Im Kloster Sankt Ottilien malte Carl Lazzari das Leben Christi
"Die Bergpredigt" aus dem Bilder-Zyklus von Carl Lazzari für die Benediktinerabtei St. Ottilien 2006.
Sankt Ottilien (KNA) Wenn Jesus heute in Bayern leben würde, dann hätte er eine dunkelblaue Jeans und ein blutrotes T-Shirt an; der Sohn Gottes würde im Starnberger See getauft und als Terrorist verfolgt werden - so stellt sich zumindest Carl Lazzari die Ankunft Christi im 21. Jahrhundert vor. Entsprechend hat dies der englische Künstler in seinen Bildern auch umgesetzt. Drei Jahre lebte er im Kloster der Missionsbenediktiner im oberbayerischen Sankt Ottilien, aß gemeinsam mit den Mönchen, unterrichtete an deren Gymnasium Kunst und englische Poesie und schuf an den Nachmittagen zwölf mannshohe Gemälde in Öl.
In seinen Werken überträgt Lazzari die Geschichte Jesu von der Verkündigung bis zur Kreuzigung und Auferstehung in die heutige Zeit: Wie würden die Menschen in Sankt Ottilien Jesus empfangen? Was würde er hier sehen können?

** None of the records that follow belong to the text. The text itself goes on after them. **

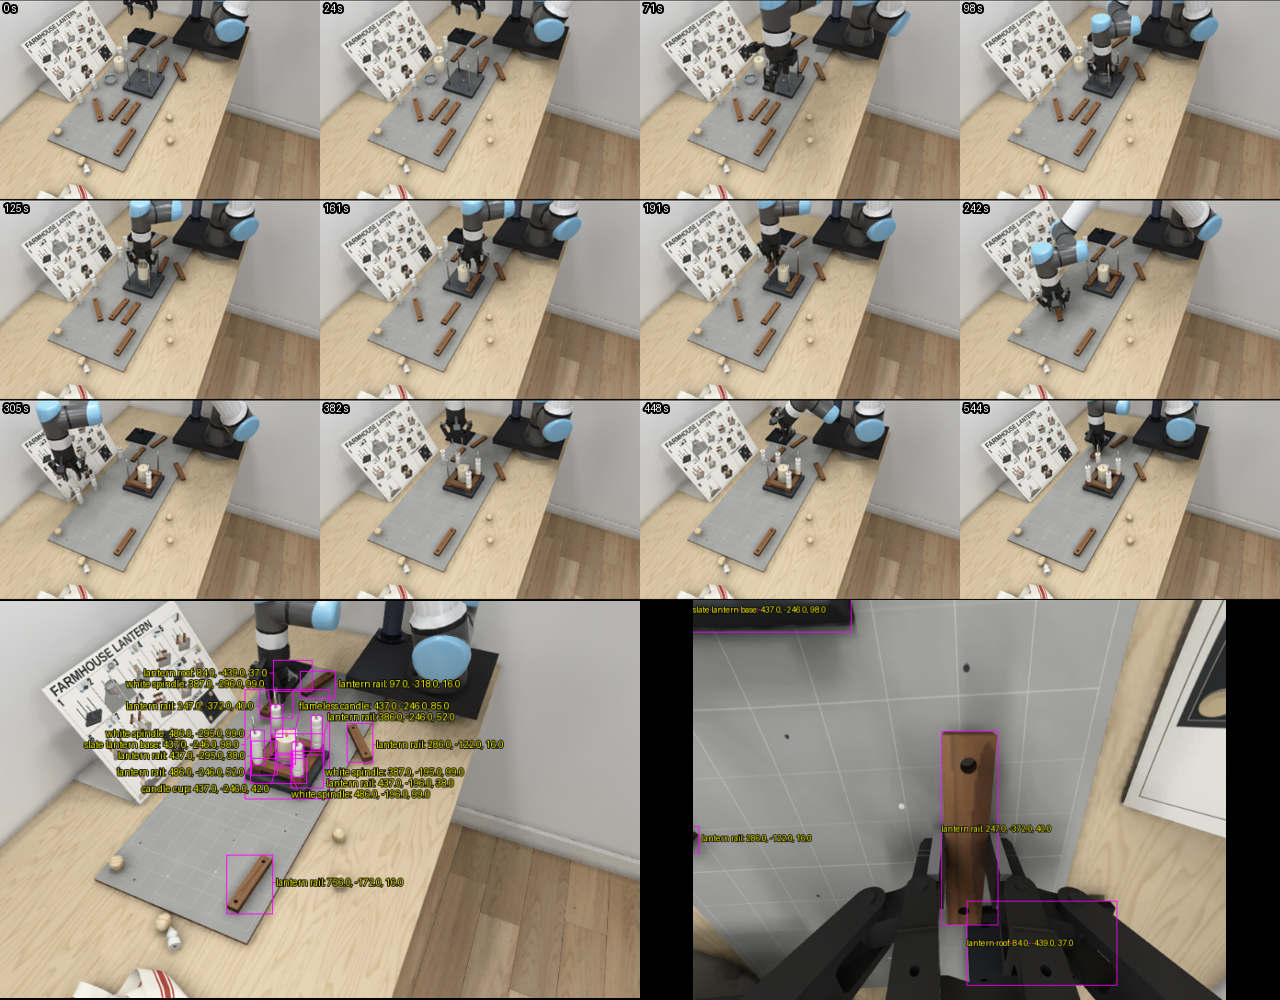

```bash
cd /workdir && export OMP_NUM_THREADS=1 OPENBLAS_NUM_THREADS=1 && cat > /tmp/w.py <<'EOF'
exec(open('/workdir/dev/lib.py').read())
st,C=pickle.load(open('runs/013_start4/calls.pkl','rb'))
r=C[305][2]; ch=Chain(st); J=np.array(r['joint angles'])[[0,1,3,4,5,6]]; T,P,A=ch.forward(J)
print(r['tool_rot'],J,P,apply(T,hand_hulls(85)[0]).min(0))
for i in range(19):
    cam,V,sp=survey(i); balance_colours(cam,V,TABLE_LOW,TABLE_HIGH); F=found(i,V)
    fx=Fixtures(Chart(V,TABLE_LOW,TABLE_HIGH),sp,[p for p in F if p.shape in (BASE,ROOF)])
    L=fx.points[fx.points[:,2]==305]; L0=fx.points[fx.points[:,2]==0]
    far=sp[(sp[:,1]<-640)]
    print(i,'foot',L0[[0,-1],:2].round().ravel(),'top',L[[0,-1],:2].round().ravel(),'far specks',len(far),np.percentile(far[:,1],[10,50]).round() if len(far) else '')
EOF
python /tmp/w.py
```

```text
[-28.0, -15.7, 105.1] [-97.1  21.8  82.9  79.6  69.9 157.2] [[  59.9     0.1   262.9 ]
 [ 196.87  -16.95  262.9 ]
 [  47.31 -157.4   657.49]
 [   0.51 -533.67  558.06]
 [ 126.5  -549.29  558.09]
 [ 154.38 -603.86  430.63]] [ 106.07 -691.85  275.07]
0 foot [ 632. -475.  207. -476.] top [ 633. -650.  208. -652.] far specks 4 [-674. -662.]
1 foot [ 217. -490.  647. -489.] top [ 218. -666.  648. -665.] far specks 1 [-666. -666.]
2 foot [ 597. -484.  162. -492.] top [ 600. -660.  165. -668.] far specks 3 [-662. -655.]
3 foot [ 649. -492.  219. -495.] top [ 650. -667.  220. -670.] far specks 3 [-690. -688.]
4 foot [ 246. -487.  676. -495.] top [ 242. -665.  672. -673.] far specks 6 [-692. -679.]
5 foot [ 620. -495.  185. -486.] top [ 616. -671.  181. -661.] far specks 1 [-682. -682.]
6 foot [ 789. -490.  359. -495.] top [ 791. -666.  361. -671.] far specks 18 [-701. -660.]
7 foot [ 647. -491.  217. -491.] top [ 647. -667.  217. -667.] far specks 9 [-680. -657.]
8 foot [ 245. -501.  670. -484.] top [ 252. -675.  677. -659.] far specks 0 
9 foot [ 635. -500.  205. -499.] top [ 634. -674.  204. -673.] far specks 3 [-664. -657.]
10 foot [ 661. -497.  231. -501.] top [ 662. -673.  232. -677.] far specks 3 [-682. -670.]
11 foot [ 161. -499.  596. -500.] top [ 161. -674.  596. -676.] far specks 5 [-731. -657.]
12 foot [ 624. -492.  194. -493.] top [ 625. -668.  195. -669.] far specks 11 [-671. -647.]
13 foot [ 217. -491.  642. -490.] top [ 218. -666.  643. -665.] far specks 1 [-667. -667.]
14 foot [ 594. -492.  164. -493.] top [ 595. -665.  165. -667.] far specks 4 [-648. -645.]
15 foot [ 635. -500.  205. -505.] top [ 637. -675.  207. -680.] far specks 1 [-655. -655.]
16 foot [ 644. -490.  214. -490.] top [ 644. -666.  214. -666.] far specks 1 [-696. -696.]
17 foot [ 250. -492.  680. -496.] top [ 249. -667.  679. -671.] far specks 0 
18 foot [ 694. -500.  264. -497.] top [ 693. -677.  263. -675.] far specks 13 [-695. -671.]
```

Für den 72- jährigen Maler zählt die Gegenwart: "Ich lebe im Jahr 2006, also bin ich ein Maler des Jahres 2006", sagt der Künstler und wehrt ab, wenn er sich selbst in eine bestimmte Kunsttradition einordnen soll. "Meine Gemälde sind modern, weil sie zeitgenössisch sind und nicht, weil sie einer bestimmten Mode folgen."
In dem Zyklus "Auferstehung: Ein Leben Jesu Christi" stehen Menschen im Vordergrund: Mehr als 130 Personen hat Lazzari für seine Bilder porträtiert, und jede Bildfigur findet ihr Gegenstück in der wirklichen Welt. Pater Rochus Wiedemann etwa hat für Jesus Modell gestanden, und Maria ist eine blonde Schülerin des Gymnasiums von Sankt Ottilien.
Das Kloster ist die Kulisse für Jesu Leben: Zur Geburt Christi kommen Mönche und Schüler vor dem großen Bauernhaus der Erzabtei zusammen, auf einem anderen Gemälde ist Jesus zu sehen, wie er im Portal der Abteikirche steht und voll Zorn die Geldverleiher aus dem Gotteshaus jagt. Für die Kreuzigungsszene hat Lazzari das große Steinkreuz verwendet, das sonst am Eingang zum Friedhof von Ottilien steht.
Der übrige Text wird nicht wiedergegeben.